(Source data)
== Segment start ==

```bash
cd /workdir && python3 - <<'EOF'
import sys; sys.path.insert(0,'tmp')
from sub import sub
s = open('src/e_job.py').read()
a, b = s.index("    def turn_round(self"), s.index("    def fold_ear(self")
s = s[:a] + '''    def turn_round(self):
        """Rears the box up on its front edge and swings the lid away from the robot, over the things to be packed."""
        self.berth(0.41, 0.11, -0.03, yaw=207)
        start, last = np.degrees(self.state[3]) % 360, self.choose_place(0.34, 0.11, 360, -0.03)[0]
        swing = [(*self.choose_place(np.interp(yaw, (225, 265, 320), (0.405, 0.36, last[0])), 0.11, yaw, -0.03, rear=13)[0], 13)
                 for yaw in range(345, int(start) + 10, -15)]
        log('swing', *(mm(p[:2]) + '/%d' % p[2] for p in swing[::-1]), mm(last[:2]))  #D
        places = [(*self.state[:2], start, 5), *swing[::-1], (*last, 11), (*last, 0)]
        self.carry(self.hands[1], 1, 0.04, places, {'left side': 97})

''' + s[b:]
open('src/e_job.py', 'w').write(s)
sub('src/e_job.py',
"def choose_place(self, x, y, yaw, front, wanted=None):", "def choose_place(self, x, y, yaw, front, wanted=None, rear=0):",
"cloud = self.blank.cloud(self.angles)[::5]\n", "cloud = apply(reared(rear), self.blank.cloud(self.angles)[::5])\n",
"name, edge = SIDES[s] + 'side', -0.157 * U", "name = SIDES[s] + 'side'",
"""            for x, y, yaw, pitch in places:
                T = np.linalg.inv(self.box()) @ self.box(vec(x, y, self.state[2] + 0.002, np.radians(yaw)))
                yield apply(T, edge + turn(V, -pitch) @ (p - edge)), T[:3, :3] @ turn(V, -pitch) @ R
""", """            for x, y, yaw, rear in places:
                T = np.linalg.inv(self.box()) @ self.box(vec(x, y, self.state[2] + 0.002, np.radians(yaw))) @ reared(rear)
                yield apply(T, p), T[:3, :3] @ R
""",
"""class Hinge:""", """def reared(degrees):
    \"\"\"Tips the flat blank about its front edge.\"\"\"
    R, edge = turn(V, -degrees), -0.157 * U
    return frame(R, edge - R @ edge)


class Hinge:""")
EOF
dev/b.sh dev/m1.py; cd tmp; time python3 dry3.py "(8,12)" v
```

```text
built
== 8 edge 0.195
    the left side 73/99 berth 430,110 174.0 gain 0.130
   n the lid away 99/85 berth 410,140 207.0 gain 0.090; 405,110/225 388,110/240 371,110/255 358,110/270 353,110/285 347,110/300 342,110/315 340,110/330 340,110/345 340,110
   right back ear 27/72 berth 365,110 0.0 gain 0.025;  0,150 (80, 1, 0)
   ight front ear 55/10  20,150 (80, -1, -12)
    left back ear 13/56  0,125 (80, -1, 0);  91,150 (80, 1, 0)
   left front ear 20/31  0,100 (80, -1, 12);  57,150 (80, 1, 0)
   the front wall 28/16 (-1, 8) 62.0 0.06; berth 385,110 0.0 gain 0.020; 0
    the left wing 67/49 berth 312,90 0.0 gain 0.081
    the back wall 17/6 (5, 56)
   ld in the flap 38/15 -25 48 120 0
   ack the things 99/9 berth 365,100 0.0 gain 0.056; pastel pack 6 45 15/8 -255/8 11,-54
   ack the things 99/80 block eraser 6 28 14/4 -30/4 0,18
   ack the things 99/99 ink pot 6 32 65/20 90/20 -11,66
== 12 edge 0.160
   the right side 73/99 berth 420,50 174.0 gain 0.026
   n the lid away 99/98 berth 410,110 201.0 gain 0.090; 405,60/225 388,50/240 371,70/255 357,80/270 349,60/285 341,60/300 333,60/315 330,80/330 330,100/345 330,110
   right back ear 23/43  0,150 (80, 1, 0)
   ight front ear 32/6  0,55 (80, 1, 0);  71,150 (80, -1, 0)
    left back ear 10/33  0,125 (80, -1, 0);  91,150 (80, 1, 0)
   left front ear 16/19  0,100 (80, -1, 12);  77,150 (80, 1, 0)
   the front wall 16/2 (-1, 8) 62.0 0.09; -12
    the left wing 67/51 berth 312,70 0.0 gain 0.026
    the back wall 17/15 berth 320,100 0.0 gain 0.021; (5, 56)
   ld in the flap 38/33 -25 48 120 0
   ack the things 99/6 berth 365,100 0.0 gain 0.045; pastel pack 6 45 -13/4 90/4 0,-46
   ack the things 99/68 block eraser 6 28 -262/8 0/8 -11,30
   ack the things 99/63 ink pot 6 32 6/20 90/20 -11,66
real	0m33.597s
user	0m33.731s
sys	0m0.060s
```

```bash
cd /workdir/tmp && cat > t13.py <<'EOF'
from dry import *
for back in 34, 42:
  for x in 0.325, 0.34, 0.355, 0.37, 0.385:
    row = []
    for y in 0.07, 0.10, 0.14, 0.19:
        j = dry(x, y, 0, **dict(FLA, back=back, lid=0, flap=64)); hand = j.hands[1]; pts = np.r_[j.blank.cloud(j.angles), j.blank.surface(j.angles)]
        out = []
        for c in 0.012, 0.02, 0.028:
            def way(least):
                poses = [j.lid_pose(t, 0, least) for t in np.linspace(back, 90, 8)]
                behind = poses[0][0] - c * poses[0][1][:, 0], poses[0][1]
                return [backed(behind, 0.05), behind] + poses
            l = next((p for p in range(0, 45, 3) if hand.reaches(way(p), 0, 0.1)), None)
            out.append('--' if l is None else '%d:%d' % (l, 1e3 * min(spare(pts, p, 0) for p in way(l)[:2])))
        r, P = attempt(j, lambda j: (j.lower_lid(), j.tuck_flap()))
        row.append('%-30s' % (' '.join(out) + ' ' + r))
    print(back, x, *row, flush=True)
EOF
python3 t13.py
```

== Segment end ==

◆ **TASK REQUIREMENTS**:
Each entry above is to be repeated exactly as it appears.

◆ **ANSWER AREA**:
```bash
cd /workdir && python3 - <<'EOF'
import sys; sys.path.insert(0,'tmp')
from sub import sub
s = open('src/e_job.py').read()
a, b = s.index("    def turn_round(self"), s.index("    def fold_ear(self")
s = s[:a] + '''    def turn_round(self):
        """Rears the box up on its front edge and swings the lid away from the robot, over the things to be packed."""
        self.berth(0.41, 0.11, -0.03, yaw=207)
        start, last = np.degrees(self.state[3]) % 360, self.choose_place(0.34, 0.11, 360, -0.03)[0]
        swing = [(*self.choose_place(np.interp(yaw, (225, 265, 320), (0.405, 0.36, last[0])), 0.11, yaw, -0.03, rear=13)[0], 13)
                 for yaw in range(345, int(start) + 10, -15)]
        log('swing', *(mm(p[:2]) + '/%d' % p[2] for p in swing[::-1]), mm(last[:2]))  #D
        places = [(*self.state[:2], start, 5), *swing[::-1], (*last, 11), (*last, 0)]
        self.carry(self.hands[1], 1, 0.04, places, {'left side': 97})

''' + s[b:]
open('src/e_job.py', 'w').write(s)
sub('src/e_job.py',
"def choose_place(self, x, y, yaw, front, wanted=None):", "def choose_place(self, x, y, yaw, front, wanted=None, rear=0):",
"cloud = self.blank.cloud(self.angles)[::5]\n", "cloud = apply(reared(rear), self.blank.cloud(self.angles)[::5])\n",
"name, edge = SIDES[s] + 'side', -0.157 * U", "name = SIDES[s] + 'side'",
"""            for x, y, yaw, pitch in places:
                T = np.linalg.inv(self.box()) @ self.box(vec(x, y, self.state[2] + 0.002, np.radians(yaw)))
                yield apply(T, edge + turn(V, -pitch) @ (p - edge)), T[:3, :3] @ turn(V, -pitch) @ R
""", """            for x, y, yaw, rear in places:
                T = np.linalg.inv(self.box()) @ self.box(vec(x, y, self.state[2] + 0.002, np.radians(yaw))) @ reared(rear)
                yield apply(T, p), T[:3, :3] @ R
""",
"""class Hinge:""", """def reared(degrees):
    \"\"\"Tips the flat blank about its front edge.\"\"\"
    R, edge = turn(V, -degrees), -0.157 * U
    return frame(R, edge - R @ edge)


class Hinge:""")
EOF
dev/b.sh dev/m1.py; cd tmp; time python3 dry3.py "(8,12)" v
```

```text
built
== 8 edge 0.195
    the left side 73/99 berth 430,110 174.0 gain 0.130
   n the lid away 99/85 berth 410,140 207.0 gain 0.090; 405,110/225 388,110/240 371,110/255 358,110/270 353,110/285 347,110/300 342,110/315 340,110/330 340,110/345 340,110
   right back ear 27/72 berth 365,110 0.0 gain 0.025;  0,150 (80, 1, 0)
   ight front ear 55/10  20,150 (80, -1, -12)
    left back ear 13/56  0,125 (80, -1, 0);  91,150 (80, 1, 0)
   left front ear 20/31  0,100 (80, -1, 12);  57,150 (80, 1, 0)
   the front wall 28/16 (-1, 8) 62.0 0.06; berth 385,110 0.0 gain 0.020; 0
    the left wing 67/49 berth 312,90 0.0 gain 0.081
    the back wall 17/6 (5, 56)
   ld in the flap 38/15 -25 48 120 0
   ack the things 99/9 berth 365,100 0.0 gain 0.056; pastel pack 6 45 15/8 -255/8 11,-54
   ack the things 99/80 block eraser 6 28 14/4 -30/4 0,18
   ack the things 99/99 ink pot 6 32 65/20 90/20 -11,66
== 12 edge 0.160
   the right side 73/99 berth 420,50 174.0 gain 0.026
   n the lid away 99/98 berth 410,110 201.0 gain 0.090; 405,60/225 388,50/240 371,70/255 357,80/270 349,60/285 341,60/300 333,60/315 330,80/330 330,100/345 330,110
   right back ear 23/43  0,150 (80, 1, 0)
   ight front ear 32/6  0,55 (80, 1, 0);  71,150 (80, -1, 0)
    left back ear 10/33  0,125 (80, -1, 0);  91,150 (80, 1, 0)
   left front ear 16/19  0,100 (80, -1, 12);  77,150 (80, 1, 0)
   the front wall 16/2 (-1, 8) 62.0 0.09; -12
    the left wing 67/51 berth 312,70 0.0 gain 0.026
    the back wall 17/15 berth 320,100 0.0 gain 0.021; (5, 56)
   ld in the flap 38/33 -25 48 120 0
   ack the things 99/6 berth 365,100 0.0 gain 0.045; pastel pack 6 45 -13/4 90/4 0,-46
   ack the things 99/68 block eraser 6 28 -262/8 0/8 -11,30
   ack the things 99/63 ink pot 6 32 6/20 90/20 -11,66
real	0m33.597s
user	0m33.731s
sys	0m0.060s
```

```bash
cd /workdir/tmp && cat > t13.py <<'EOF'
from dry import *
for back in 34, 42:
  for x in 0.325, 0.34, 0.355, 0.37, 0.385:
    row = []
    for y in 0.07, 0.10, 0.14, 0.19:
        j = dry(x, y, 0, **dict(FLA, back=back, lid=0, flap=64)); hand = j.hands[1]; pts = np.r_[j.blank.cloud(j.angles), j.blank.surface(j.angles)]
        out = []
        for c in 0.012, 0.02, 0.028:
            def way(least):
                poses = [j.lid_pose(t, 0, least) for t in np.linspace(back, 90, 8)]
                behind = poses[0][0] - c * poses[0][1][:, 0], poses[0][1]
                return [backed(behind, 0.05), behind] + poses
            l = next((p for p in range(0, 45, 3) if hand.reaches(way(p), 0, 0.1)), None)
            out.append('--' if l is None else '%d:%d' % (l, 1e3 * min(spare(pts, p, 0) for p in way(l)[:2])))
        r, P = attempt(j, lambda j: (j.lower_lid(), j.tuck_flap()))
        row.append('%-30s' % (' '.join(out) + ' ' + r))
    print(back, x, *row, flush=True)
EOF
python3 t13.py
```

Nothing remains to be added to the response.